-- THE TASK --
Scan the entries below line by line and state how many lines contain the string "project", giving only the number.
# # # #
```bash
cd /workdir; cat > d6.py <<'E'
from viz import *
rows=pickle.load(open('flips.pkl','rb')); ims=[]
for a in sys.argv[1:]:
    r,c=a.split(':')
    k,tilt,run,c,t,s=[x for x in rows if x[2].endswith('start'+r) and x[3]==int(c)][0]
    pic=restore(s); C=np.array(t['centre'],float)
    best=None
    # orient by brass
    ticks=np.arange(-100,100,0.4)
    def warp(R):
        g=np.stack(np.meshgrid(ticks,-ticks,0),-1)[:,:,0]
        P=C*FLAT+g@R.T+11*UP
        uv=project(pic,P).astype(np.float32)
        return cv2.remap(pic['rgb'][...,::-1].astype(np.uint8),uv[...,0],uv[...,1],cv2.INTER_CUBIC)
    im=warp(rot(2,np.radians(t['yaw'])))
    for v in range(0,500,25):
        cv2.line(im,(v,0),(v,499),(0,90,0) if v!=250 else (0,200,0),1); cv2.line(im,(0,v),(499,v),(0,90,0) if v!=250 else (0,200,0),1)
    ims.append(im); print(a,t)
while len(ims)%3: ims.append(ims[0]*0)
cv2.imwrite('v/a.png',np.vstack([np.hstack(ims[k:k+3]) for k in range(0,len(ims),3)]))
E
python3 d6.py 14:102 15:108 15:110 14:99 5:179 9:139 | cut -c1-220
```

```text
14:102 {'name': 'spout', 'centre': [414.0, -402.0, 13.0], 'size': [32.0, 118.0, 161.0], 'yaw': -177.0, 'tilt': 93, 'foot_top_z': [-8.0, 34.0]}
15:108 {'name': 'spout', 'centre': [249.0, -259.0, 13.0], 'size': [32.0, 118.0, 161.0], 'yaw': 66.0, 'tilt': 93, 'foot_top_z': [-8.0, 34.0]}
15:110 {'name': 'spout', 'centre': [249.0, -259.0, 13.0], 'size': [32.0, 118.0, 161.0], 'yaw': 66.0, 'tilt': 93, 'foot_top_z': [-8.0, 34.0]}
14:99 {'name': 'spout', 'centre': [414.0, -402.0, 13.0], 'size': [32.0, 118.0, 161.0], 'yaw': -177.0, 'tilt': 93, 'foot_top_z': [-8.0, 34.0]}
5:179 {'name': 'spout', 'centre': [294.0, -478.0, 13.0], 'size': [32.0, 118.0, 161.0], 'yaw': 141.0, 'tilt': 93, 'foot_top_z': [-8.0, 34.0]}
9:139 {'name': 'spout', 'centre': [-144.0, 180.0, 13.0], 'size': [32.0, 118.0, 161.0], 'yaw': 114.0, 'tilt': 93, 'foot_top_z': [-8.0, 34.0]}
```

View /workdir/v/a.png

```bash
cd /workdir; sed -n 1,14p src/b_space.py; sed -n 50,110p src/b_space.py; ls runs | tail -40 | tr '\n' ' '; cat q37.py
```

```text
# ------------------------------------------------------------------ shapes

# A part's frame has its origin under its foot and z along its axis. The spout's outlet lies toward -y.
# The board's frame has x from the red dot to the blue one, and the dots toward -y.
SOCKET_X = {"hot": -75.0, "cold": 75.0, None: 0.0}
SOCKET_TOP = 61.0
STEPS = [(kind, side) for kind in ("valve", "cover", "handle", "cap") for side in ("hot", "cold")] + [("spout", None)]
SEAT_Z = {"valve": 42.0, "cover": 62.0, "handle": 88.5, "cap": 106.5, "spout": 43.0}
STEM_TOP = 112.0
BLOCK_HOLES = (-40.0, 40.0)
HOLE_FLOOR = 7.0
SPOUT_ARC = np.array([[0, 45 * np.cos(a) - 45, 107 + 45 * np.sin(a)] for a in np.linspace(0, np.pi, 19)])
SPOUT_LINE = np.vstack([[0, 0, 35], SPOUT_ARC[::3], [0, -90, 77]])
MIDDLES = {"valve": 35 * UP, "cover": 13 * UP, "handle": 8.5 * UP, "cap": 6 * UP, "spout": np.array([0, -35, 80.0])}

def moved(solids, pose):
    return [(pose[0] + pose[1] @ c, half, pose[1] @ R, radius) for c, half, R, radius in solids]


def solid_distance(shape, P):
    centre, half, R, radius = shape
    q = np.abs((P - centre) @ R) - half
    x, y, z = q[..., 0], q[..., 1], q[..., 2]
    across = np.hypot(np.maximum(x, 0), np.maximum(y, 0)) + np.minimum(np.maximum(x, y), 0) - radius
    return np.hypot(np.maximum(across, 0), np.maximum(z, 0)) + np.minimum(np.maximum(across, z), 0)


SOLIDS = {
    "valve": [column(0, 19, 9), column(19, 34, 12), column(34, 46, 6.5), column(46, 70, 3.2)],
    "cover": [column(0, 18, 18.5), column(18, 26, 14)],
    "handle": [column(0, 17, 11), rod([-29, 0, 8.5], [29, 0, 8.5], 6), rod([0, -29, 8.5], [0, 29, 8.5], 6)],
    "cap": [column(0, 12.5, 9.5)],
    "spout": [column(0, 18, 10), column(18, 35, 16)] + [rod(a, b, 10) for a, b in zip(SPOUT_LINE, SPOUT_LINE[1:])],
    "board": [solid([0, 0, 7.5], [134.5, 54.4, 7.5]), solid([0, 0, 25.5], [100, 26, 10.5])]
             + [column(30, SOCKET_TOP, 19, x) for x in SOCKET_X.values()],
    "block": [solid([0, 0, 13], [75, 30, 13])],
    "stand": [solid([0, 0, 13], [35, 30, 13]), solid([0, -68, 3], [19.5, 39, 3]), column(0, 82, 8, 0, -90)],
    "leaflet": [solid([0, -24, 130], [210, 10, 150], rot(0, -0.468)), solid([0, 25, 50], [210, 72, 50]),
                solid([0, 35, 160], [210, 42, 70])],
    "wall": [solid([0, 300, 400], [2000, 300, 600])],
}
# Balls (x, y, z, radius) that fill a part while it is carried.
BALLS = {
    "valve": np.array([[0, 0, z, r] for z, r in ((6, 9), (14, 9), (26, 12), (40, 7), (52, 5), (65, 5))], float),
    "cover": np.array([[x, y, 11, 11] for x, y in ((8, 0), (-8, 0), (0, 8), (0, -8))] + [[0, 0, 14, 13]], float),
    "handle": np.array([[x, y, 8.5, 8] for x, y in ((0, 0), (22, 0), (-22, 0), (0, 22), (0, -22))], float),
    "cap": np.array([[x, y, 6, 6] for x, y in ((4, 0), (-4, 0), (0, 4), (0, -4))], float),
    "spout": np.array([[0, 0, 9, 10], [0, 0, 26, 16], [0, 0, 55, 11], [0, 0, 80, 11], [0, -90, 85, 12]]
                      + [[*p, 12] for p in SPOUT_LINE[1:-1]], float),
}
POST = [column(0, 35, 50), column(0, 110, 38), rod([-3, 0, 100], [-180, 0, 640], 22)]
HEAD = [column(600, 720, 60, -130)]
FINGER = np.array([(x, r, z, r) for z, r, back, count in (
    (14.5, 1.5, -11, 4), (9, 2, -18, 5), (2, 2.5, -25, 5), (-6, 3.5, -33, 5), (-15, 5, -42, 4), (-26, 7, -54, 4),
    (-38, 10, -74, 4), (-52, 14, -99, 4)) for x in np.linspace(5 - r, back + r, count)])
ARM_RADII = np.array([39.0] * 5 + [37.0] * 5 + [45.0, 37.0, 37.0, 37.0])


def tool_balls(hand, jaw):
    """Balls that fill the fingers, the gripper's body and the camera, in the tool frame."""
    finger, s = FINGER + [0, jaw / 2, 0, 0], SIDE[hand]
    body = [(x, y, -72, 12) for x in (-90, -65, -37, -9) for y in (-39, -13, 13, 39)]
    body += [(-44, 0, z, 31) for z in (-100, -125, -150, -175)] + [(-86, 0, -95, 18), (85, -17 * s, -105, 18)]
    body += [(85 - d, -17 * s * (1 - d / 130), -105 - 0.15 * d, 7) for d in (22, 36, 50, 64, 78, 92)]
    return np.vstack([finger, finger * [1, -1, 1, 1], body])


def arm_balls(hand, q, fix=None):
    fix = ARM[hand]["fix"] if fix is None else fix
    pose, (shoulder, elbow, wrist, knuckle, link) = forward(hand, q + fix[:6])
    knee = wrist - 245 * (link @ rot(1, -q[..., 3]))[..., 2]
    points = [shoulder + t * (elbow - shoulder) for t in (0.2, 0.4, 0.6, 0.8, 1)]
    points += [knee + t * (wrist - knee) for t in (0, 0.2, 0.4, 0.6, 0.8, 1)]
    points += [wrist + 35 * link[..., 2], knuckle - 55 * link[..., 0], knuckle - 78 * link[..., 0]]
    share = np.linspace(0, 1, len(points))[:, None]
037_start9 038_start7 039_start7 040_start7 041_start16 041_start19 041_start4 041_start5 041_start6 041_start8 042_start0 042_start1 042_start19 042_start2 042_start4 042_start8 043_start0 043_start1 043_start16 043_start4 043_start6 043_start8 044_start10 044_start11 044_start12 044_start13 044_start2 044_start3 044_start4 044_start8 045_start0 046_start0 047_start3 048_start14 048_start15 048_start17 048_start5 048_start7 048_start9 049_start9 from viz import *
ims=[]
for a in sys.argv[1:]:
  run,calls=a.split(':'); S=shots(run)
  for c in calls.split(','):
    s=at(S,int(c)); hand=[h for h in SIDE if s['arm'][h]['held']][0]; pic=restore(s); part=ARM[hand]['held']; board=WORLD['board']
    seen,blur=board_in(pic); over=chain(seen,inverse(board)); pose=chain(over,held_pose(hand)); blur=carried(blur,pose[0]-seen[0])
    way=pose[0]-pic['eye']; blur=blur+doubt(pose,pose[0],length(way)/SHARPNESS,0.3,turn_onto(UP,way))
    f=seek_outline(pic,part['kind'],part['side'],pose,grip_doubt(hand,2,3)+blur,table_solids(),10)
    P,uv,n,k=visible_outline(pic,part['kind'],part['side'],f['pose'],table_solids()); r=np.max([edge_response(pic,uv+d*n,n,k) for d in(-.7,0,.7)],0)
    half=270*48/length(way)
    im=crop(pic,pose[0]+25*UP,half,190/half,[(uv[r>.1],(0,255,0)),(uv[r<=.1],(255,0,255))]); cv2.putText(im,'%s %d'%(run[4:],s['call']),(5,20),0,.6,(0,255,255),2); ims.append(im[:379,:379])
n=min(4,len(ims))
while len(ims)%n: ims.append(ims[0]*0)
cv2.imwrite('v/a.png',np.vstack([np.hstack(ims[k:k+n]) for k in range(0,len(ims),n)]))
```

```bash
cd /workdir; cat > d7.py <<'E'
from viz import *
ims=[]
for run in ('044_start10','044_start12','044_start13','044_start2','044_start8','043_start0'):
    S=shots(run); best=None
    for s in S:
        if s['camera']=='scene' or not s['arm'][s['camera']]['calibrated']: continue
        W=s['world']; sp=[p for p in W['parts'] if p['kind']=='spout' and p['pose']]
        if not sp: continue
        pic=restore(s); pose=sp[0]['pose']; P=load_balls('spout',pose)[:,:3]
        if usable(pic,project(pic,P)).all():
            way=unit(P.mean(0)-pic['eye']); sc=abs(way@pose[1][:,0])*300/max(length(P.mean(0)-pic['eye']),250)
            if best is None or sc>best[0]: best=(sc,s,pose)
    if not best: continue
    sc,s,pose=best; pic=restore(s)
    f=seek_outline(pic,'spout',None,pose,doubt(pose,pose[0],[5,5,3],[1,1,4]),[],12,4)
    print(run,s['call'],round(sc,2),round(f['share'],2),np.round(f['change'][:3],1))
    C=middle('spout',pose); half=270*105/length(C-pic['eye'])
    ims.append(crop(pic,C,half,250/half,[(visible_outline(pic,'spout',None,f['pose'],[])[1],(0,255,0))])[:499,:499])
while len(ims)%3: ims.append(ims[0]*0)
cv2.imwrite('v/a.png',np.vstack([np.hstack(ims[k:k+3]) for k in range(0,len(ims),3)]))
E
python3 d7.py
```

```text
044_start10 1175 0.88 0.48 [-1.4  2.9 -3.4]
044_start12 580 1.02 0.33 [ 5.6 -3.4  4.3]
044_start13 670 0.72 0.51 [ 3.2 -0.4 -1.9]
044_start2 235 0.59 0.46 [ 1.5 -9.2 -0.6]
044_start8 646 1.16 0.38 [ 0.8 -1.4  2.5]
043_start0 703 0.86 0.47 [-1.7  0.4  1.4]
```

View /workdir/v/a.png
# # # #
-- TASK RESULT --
2